I answer that, As stated above (A[3]), this sacrament is not only a sacrament, but also a sacrifice. For, it has the nature of a sacrifice inasmuch as in this sacrament Christ's Passion is represented, whereby Christ "offered Himself a Victim to God" (Eph. 5:2), and it has the nature of a sacrament inasmuch as invisible grace is bestowed in this sacrament under a visible species. So, then, this sacrament benefits recipients by way both of sacrament and of sacrifice, because it is offered for all who partake of it. For it is said in the Canon of the Mass: "May as many of us as, by participation at this Altar, shall receive the most sacred body and blood of Thy Son, be filled with all heavenly benediction and grace."

But to others who do not receive it, it is beneficial by way of sacrifice, inasmuch as it is offered for their salvation.
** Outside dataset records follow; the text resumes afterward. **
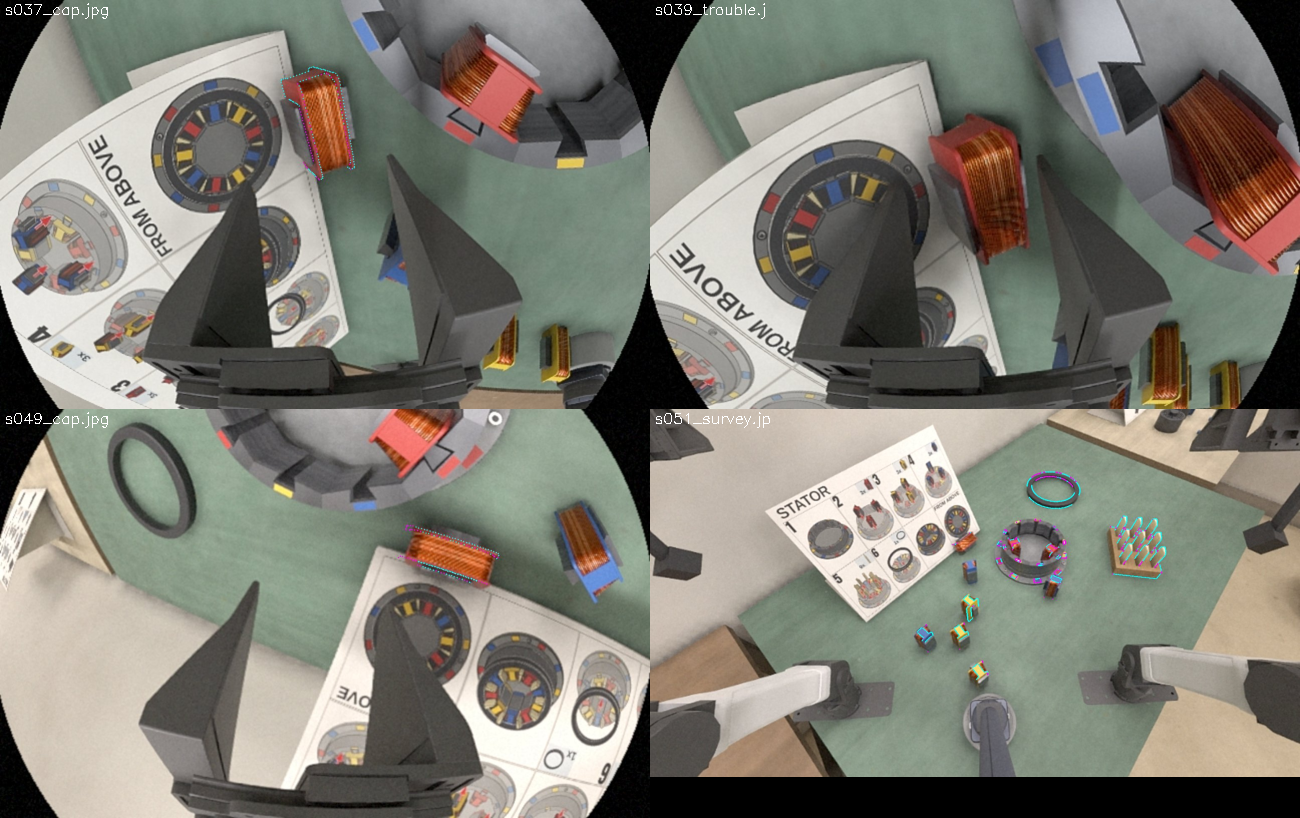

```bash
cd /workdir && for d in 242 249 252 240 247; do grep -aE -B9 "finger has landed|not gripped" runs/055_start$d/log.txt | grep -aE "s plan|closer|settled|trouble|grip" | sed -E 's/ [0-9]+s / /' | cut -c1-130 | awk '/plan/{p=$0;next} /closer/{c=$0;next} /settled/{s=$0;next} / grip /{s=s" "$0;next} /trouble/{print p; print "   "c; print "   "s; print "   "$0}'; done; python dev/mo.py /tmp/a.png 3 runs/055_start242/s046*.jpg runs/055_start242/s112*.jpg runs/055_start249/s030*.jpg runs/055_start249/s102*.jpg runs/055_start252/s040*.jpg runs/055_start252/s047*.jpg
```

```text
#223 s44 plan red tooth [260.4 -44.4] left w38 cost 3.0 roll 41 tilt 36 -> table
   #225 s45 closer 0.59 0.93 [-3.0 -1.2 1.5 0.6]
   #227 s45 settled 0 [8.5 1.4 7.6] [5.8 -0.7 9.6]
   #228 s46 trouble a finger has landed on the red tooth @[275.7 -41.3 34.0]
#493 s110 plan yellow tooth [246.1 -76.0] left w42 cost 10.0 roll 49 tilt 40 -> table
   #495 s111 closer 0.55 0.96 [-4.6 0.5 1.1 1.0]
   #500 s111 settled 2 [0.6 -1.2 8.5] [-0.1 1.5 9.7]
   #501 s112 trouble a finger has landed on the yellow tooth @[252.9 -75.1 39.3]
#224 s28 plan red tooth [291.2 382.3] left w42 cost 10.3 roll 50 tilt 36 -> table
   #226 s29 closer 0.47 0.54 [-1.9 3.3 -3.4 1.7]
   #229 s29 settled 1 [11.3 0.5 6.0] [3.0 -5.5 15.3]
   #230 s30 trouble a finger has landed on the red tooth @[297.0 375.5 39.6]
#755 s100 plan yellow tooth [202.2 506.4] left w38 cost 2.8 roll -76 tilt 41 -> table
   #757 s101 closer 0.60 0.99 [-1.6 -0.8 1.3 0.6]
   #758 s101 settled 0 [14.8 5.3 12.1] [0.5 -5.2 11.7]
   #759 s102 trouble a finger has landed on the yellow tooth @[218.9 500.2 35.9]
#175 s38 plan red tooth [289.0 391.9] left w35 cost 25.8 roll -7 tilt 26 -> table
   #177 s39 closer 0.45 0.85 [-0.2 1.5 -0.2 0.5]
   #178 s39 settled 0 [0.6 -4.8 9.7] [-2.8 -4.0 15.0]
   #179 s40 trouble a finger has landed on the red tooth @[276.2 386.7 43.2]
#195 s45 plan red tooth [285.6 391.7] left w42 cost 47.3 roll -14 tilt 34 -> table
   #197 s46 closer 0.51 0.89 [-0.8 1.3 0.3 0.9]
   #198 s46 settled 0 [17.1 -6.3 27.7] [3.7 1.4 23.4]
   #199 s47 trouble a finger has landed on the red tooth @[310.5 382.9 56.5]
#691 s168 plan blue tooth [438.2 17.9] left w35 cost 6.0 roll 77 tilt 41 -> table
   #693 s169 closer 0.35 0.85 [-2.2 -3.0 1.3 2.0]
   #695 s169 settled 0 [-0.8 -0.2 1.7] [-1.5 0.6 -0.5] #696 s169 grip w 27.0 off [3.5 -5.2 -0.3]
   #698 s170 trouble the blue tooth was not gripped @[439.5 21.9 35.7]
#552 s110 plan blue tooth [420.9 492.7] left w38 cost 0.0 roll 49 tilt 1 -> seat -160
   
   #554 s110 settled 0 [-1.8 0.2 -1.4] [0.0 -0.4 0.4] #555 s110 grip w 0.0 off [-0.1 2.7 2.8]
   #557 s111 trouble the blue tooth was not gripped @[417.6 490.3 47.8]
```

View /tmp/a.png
Hence it is said in the Canon of the Mass: "Be mindful, O Lord, of Thy servants, men and women . . . for whom we offer, or who offer up to Thee, this sacrifice of praise for themselves and for all their own, for the redemption of their souls, for the hope of their safety and salvation." And our Lord expressed both ways, saying (Mat. 26:28, with Lk. 22:20): "Which for you," i.e. who receive it, "and for many," i.e. others, "shall be shed unto remission of sins."

Reply to Objection 1: This sacrament has this in addition to the others, that it is a sacrifice: and therefore the comparison fails.

Reply to Objection 2: As Christ's Passion benefits all, for the forgiveness of sin and the attaining of grace and glory, whereas it produces no effect except in those who are united with Christ's Passion through faith and charity, so likewise this sacrifice, which is the memorial of our Lord's Passion, has no effect except in those who are united with this sacrament through faith and charity. Hence Augustine says to Renatus (De Anima et ejus origine i): "Who may offer Christ's body except for them who are Christ's members?" Hence in the Canon of the Mass no prayer is made for them who are outside the pale of the Church. But it benefits them who are members, more or less, according to the measure of their devotion.

Reply to Objection 3: Receiving is of the very nature of the sacrament, but offering belongs to the nature of sacrifice: consequently, when one or even several receive the body of Christ, no help accrues to others. In like fashion even when the priest consecrates several hosts in one mass, the effect of this sacrament is not increased, since there is only one sacrifice; because there is no more power in several hosts than in one, since there is only one Christ present under all the hosts and under one. Hence, neither will any one receive greater effect from the sacrament by taking many consecrated hosts in one mass. But the oblation of the sacrifice is multiplied in several masses, and therefore the effect of the sacrifice and of the sacrament is multiplied.